Ces pratiques étaient tolérées et souvent acceptées. « Dans le cas contraire, elles n'étaient pas pour autant diabolisées ni pénalisées », précise l'anthropologue. Et puis, la colonisation et les missionnaires chrétiens sont passés par là et ont généralisé la diabolisation puis la criminalisation, notamment en Afrique.

Mais ce qu'on appelle homosexualité en Occident aujourd'hui n'a parfois rien à voir avec ces pratiques anciennes dont certaines perdurent. Ainsi les rituels de Nouvelle-Guinée ont pour but le passage à l'état d'homme adulte en faisant absorber aux jeunes garçons de la substance mâle. Tandis que les mariages entre personnes du même sexe répondent souvent à des aléas économiques ou familiaux, en cas de manque de maris ou d'épouses.

« Au final, sur l'ensemble des pratiques observées, certaines se rapprochent tout de même de celles de l'Occident », reprend Patrick Awondo, « mais les comparer toutes pose néanmoins toujours problème ». « En effet, pour nous, l'homosexualité, ce ne sont pas seulement des pratiques ; c'est une identité », rappelle Éric Fassin, sociologue à l'Institut de recherche interdisciplinaire sur les enjeux sociaux – Sciences sociales, politique, santé (2), à Paris.

La signification des pratiques, même identiques, reste donc très différente aux yeux des intéressés. « Par exemple, les Africains qui ont des pratiques homosexuelles ne s'identifient pas nécessairement à un gay européen qui fréquenterait les backrooms (3) ou revendiquerait le mariage », poursuit Éric Fassin.

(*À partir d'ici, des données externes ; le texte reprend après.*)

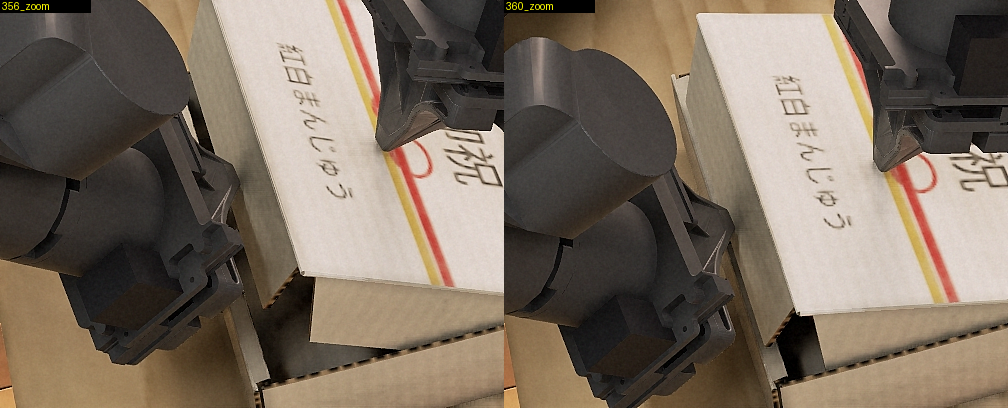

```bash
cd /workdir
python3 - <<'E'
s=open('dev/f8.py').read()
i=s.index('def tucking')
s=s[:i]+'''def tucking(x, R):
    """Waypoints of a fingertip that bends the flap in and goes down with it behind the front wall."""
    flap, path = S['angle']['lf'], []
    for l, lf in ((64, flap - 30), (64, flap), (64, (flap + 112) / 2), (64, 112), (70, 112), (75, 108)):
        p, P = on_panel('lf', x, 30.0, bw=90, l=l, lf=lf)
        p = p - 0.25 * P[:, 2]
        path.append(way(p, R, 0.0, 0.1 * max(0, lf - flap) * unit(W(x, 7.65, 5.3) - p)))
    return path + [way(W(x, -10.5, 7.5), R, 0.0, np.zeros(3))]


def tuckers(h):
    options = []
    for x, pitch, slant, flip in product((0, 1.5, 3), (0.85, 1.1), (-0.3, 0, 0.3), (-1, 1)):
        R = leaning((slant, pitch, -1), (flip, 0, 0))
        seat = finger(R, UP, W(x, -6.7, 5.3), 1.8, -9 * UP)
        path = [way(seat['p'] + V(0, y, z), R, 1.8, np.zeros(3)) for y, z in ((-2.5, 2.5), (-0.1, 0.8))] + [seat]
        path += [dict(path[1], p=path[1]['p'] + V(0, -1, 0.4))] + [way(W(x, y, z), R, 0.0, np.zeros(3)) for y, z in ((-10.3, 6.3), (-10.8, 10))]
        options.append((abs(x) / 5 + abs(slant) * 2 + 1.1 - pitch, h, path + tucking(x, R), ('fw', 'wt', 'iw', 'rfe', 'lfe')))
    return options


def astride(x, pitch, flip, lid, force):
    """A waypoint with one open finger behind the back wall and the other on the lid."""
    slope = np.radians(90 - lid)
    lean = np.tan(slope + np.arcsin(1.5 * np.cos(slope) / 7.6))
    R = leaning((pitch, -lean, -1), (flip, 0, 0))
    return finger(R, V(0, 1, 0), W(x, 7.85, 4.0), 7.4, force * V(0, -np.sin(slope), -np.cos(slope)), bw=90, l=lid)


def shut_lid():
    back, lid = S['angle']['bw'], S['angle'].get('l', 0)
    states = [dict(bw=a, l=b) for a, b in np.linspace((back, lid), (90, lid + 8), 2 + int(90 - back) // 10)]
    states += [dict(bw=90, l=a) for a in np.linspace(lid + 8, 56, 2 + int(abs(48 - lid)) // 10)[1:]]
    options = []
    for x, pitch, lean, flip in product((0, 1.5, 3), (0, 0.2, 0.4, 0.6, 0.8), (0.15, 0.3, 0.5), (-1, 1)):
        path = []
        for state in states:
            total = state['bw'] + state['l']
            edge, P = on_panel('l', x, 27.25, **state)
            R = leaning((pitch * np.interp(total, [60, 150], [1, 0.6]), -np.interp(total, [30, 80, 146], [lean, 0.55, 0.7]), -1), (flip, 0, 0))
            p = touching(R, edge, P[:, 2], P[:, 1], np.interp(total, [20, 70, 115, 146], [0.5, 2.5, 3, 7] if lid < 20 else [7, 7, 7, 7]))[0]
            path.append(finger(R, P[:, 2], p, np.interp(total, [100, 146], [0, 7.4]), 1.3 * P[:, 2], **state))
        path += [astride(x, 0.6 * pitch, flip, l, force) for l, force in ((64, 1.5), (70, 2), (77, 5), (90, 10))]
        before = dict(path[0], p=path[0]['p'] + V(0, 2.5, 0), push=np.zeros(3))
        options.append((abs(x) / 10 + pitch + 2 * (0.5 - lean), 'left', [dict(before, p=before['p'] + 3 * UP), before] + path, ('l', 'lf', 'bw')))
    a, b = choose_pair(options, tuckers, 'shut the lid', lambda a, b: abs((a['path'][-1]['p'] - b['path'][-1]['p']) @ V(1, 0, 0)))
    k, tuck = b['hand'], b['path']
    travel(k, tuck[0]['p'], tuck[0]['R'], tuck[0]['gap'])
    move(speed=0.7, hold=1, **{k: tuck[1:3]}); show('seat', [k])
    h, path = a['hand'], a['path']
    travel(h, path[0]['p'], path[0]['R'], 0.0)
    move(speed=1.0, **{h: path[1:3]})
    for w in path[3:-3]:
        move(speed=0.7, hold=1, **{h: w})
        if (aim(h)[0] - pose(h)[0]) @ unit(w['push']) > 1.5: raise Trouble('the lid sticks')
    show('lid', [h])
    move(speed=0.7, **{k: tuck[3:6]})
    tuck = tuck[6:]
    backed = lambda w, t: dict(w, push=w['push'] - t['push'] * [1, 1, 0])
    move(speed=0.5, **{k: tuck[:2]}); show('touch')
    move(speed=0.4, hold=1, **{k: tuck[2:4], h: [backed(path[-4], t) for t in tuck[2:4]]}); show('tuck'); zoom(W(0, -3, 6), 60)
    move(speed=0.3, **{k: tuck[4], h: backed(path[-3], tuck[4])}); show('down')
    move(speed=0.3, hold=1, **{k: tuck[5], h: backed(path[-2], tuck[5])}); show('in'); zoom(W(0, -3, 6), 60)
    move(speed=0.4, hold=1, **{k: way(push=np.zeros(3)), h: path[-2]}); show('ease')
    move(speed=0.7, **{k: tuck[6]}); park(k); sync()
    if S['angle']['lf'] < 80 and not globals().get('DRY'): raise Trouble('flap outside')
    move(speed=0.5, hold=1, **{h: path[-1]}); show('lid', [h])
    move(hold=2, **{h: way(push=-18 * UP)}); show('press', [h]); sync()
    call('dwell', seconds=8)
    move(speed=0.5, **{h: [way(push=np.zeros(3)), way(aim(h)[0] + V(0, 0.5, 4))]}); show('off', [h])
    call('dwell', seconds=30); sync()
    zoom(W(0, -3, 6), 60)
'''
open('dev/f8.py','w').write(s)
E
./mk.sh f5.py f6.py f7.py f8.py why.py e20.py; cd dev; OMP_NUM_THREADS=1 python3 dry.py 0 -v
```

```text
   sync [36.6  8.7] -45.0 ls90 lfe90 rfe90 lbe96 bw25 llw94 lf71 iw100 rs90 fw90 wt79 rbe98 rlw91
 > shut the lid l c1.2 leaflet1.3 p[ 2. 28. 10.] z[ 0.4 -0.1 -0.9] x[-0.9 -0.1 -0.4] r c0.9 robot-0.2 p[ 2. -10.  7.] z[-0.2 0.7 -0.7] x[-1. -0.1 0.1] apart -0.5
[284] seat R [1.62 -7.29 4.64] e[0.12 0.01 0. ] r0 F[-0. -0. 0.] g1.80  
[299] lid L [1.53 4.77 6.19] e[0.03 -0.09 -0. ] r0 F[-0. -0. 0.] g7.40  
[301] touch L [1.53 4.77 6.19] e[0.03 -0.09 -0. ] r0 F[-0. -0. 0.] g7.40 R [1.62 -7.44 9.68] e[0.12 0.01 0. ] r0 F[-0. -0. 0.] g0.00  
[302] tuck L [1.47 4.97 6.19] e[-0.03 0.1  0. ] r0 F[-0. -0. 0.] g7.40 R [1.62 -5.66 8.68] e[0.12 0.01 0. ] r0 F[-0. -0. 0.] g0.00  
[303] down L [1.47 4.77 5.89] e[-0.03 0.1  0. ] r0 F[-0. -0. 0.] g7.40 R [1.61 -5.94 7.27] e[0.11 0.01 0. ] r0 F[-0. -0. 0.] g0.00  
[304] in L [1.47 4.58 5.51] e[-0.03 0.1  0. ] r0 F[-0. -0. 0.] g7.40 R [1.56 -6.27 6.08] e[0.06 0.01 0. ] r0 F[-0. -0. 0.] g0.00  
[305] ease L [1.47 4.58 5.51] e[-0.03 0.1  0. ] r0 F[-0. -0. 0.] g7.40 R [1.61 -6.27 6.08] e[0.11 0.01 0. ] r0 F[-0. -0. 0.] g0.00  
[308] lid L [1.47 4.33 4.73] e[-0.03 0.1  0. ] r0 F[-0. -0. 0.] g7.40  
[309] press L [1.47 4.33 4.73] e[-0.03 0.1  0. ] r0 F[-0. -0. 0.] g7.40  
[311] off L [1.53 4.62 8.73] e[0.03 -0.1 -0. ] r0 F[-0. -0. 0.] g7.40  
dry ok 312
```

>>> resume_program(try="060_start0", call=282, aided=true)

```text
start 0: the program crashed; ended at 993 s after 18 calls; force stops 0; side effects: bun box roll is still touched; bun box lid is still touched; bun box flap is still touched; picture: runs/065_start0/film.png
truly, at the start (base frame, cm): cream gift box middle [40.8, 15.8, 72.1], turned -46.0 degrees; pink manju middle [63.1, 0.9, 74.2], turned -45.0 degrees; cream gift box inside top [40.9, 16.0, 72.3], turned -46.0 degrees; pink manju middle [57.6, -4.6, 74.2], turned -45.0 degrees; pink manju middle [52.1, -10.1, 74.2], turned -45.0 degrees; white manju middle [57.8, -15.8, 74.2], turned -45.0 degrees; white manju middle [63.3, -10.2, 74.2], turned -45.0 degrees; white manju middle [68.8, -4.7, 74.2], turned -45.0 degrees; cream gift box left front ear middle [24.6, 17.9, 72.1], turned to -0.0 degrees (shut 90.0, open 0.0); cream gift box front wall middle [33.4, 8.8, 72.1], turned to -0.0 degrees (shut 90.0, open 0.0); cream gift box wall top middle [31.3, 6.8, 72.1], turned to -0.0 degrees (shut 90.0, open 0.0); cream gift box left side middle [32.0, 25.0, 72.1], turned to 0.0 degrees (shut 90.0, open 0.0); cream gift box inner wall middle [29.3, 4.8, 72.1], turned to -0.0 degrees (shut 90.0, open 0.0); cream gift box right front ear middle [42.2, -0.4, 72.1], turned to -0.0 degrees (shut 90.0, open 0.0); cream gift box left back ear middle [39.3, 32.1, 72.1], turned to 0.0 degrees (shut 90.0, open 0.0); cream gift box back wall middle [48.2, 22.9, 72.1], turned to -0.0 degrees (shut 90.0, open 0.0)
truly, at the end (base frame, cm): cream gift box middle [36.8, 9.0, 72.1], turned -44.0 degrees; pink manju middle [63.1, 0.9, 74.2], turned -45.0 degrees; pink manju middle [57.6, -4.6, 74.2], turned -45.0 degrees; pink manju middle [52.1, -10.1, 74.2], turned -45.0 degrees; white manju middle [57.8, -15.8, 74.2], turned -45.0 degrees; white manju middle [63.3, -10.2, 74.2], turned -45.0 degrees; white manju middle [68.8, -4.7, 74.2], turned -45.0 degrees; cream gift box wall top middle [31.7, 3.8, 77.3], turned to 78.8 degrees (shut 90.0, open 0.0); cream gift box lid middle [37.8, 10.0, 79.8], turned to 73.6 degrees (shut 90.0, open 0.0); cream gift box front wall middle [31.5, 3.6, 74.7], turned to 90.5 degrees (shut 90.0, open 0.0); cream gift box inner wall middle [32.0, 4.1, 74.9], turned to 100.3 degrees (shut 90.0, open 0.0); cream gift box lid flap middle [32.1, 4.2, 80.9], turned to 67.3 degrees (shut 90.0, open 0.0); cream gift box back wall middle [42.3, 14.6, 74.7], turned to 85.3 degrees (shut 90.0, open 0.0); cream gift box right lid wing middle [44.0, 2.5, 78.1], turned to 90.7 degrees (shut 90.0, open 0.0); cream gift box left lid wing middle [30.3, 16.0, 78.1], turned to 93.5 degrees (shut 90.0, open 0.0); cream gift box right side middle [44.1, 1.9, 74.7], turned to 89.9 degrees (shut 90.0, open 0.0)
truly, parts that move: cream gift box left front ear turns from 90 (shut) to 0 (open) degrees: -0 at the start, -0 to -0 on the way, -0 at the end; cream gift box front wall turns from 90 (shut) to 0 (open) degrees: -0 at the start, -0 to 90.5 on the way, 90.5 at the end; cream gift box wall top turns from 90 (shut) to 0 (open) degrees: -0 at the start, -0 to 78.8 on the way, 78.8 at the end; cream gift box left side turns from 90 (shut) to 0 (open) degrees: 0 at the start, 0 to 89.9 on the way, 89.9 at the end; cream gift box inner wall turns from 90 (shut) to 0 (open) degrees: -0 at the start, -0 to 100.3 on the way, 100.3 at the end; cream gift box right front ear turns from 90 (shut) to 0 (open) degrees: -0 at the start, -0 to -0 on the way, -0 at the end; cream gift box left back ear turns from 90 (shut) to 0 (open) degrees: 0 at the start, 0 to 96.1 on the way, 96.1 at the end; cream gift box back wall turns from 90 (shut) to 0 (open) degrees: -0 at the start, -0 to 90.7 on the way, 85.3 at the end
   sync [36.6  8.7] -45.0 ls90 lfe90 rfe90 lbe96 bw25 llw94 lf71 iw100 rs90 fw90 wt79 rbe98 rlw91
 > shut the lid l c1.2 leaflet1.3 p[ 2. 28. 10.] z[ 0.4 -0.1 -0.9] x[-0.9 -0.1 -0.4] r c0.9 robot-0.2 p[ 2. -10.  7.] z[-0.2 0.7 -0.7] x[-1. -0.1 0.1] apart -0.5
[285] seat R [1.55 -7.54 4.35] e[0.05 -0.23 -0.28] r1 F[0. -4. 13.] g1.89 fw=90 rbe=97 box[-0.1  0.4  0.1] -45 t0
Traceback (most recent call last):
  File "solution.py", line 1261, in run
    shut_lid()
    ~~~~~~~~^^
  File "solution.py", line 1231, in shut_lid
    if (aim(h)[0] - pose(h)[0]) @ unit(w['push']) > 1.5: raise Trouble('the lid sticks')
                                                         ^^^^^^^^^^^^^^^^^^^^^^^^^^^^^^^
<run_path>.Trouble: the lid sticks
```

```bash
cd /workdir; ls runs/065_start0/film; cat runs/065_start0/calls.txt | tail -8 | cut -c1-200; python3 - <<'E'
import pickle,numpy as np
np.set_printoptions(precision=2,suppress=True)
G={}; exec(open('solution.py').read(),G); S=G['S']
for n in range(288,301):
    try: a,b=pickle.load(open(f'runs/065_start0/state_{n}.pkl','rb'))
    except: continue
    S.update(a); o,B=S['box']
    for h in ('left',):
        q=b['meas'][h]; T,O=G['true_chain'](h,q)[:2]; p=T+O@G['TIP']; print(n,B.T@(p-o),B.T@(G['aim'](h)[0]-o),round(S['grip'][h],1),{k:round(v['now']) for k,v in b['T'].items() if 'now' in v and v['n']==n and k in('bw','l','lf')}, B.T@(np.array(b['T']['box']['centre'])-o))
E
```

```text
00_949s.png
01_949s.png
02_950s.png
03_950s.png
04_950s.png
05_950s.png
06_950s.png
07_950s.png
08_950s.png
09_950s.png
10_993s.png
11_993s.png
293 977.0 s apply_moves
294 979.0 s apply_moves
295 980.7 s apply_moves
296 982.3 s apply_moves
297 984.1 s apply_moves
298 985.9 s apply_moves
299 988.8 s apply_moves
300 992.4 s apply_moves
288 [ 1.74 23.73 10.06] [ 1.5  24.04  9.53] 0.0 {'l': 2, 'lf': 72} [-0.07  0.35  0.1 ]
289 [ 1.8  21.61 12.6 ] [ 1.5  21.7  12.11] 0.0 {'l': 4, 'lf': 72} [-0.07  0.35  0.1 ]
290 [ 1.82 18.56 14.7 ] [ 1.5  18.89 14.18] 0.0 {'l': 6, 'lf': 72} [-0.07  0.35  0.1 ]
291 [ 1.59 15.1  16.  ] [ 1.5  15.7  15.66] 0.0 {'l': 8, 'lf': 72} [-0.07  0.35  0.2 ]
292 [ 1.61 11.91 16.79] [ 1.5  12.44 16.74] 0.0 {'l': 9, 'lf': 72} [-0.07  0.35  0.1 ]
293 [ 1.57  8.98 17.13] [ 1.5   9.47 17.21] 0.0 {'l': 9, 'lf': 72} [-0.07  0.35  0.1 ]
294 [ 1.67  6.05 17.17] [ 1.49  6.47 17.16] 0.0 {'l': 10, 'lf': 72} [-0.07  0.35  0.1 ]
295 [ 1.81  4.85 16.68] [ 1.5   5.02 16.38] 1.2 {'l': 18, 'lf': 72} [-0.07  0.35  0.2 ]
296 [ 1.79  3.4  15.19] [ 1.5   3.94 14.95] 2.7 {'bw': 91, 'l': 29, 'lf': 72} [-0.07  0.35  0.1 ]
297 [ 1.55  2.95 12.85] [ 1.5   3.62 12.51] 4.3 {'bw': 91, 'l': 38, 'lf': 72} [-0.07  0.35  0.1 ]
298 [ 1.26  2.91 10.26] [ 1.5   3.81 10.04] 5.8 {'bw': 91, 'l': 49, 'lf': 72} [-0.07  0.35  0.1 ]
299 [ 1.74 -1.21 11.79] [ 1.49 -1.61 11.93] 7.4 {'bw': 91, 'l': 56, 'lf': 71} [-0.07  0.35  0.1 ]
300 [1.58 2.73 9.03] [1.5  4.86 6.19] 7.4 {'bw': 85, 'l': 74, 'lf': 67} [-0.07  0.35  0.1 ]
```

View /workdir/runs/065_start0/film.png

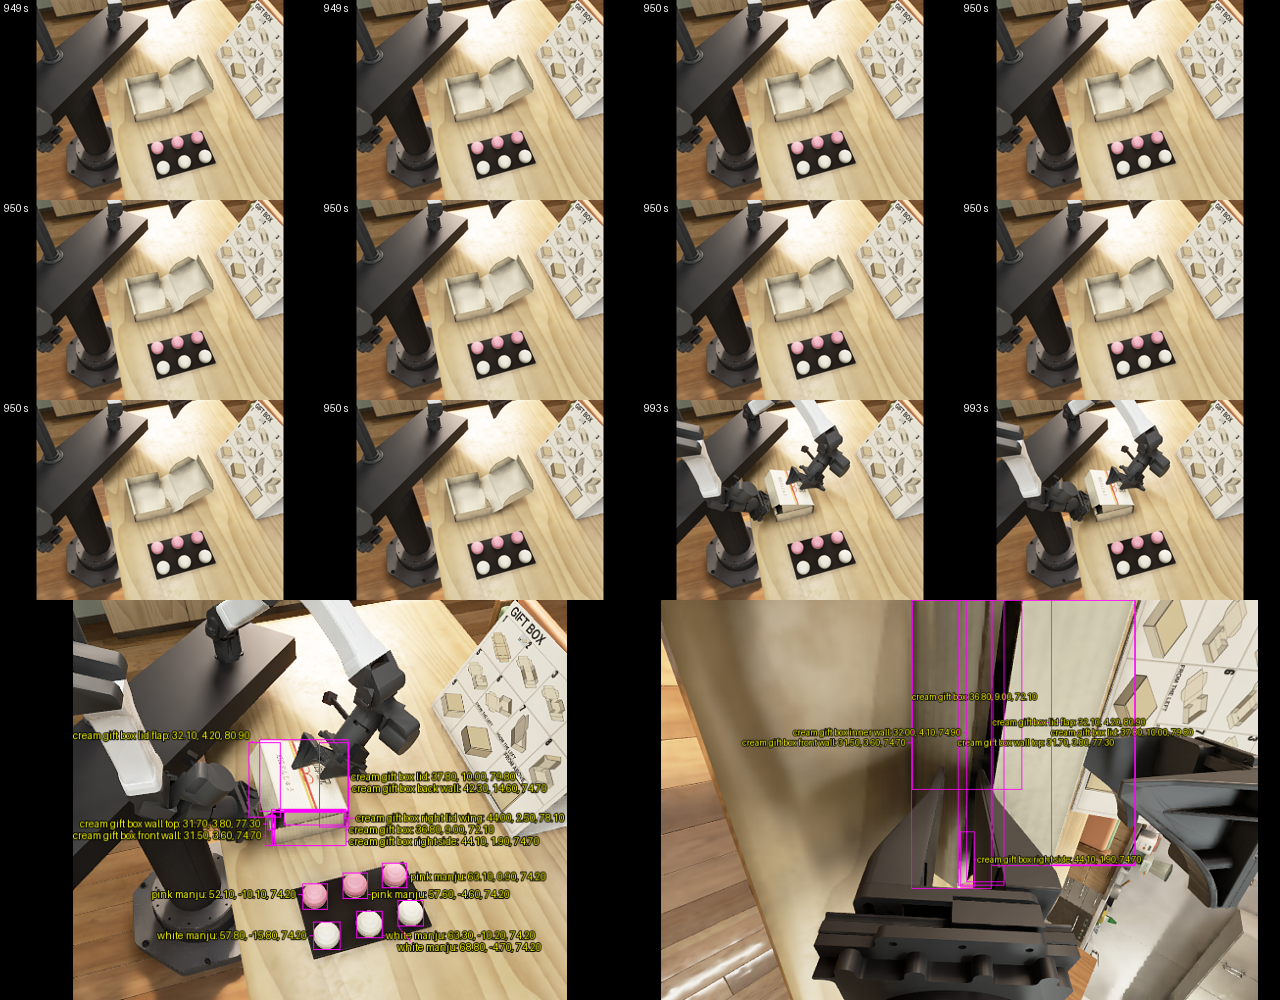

L'Occident se veut aujourd'hui tolérant, mais c'est souvent pour faire la leçon aux « autres ». « >Dans le monde musulman, les droits des homosexuels apparaissent donc souvent comme un emblème de l'impérialisme occidental. En fait de tabou, c'est plutôt un enjeu géopolitique », commente Éric Fassin. « À l'inverse, des gouvernements conservateurs, comme la Colombie, s'en servent pour afficher leur modernité et c'est aussi ainsi que progressent les droits des couples homosexuels », continue-t-il.

« Au final, le travail des chercheurs est à présent de documenter l'existence des pratiques partout dans le monde et de montrer qu'il y a de multiples identités homosexuelles », conclut Patrick Awondo.

Ce processus de resignification des pratiques actuellement en cours est donc crucial. Ce n'est pas un hasard si la communauté homosexuelle occidentale a repris il y a une trentaine d'années un mot très ancien, gay, pour se définir elle-même et s'affranchir de l'étiquette sulfureuse posée par la médicalisation de la sexualité née au XXe siècle.

Charline Zeitoun

Le Journal du CNRS n°242, mars 2010, page 21


1. Unité CNRS / EHESS / Collège de France.

2. Unité CNRS / EHESS / Inserm / Université Paris-XIII.

3. Salle de certains bars où les consommateurs peuvent se rencontrer dans l'obscurité pour des relations sexuelles anonymes.